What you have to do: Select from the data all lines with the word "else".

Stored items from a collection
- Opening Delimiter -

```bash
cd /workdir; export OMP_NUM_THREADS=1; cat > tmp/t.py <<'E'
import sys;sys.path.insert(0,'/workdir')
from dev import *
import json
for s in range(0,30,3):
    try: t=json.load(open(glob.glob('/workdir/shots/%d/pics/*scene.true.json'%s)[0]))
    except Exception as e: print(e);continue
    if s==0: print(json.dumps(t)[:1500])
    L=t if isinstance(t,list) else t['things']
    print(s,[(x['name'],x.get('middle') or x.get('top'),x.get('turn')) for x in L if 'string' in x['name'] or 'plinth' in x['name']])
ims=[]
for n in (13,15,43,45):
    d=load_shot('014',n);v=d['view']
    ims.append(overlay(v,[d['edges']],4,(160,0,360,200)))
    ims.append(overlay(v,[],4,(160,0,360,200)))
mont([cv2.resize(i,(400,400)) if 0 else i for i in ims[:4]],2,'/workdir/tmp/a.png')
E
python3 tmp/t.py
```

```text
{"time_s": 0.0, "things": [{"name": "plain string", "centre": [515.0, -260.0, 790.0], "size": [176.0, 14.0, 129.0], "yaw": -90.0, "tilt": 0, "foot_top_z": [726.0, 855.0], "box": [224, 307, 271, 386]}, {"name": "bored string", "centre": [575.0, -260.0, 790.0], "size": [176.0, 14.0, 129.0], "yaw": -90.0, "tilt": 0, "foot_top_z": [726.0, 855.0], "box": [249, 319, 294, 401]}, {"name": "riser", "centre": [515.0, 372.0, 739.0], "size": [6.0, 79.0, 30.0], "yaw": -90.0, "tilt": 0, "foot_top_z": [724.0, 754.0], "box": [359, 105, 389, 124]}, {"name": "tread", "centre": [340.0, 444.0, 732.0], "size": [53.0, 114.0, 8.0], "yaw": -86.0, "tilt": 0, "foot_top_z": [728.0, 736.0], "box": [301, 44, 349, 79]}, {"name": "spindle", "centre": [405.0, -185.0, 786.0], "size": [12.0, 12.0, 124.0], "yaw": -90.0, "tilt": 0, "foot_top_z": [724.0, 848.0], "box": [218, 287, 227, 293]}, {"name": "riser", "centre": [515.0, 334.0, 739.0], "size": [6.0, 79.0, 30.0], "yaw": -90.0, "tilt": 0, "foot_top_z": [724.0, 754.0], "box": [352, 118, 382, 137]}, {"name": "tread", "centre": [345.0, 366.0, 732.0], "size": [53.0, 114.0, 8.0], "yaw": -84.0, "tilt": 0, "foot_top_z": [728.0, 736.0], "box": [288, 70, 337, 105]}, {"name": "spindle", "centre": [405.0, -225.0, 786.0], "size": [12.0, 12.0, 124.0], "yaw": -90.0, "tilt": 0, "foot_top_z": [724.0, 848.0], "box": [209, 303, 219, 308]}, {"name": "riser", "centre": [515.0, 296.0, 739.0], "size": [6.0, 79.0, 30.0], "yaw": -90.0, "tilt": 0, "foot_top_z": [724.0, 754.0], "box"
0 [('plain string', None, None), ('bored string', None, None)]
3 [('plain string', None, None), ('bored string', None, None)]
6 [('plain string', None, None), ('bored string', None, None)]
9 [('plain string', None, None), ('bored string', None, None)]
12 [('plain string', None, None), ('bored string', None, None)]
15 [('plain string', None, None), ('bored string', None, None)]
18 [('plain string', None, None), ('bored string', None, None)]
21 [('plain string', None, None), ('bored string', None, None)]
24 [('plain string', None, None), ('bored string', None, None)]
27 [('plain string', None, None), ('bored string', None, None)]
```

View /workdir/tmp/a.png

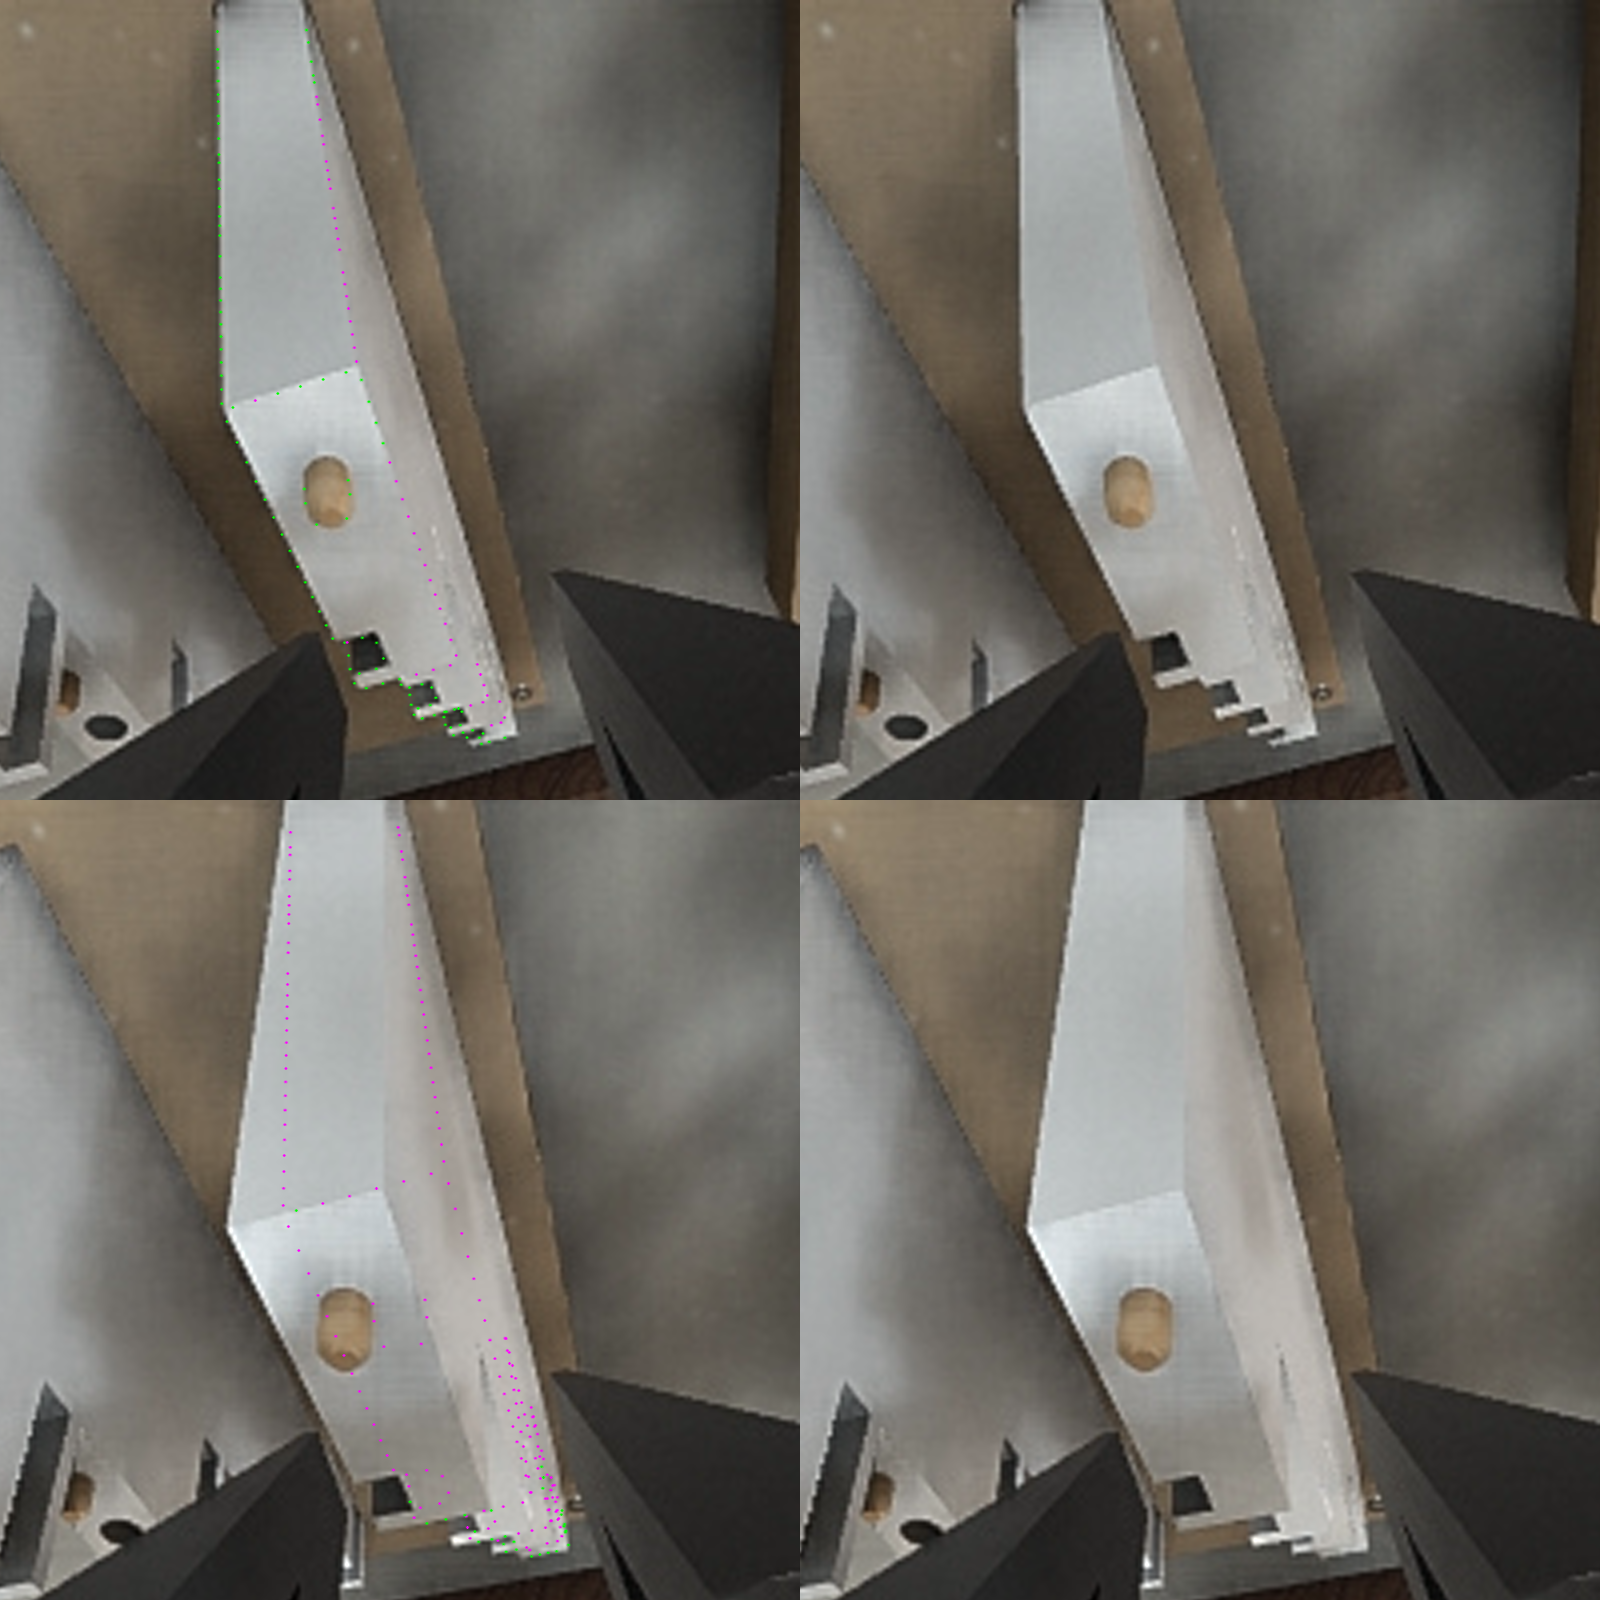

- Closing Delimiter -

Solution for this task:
    L=t if isinstance(t,list) else t['things']
mont([cv2.resize(i,(400,400)) if 0 else i for i in ims[:4]],2,'/workdir/tmp/a.png')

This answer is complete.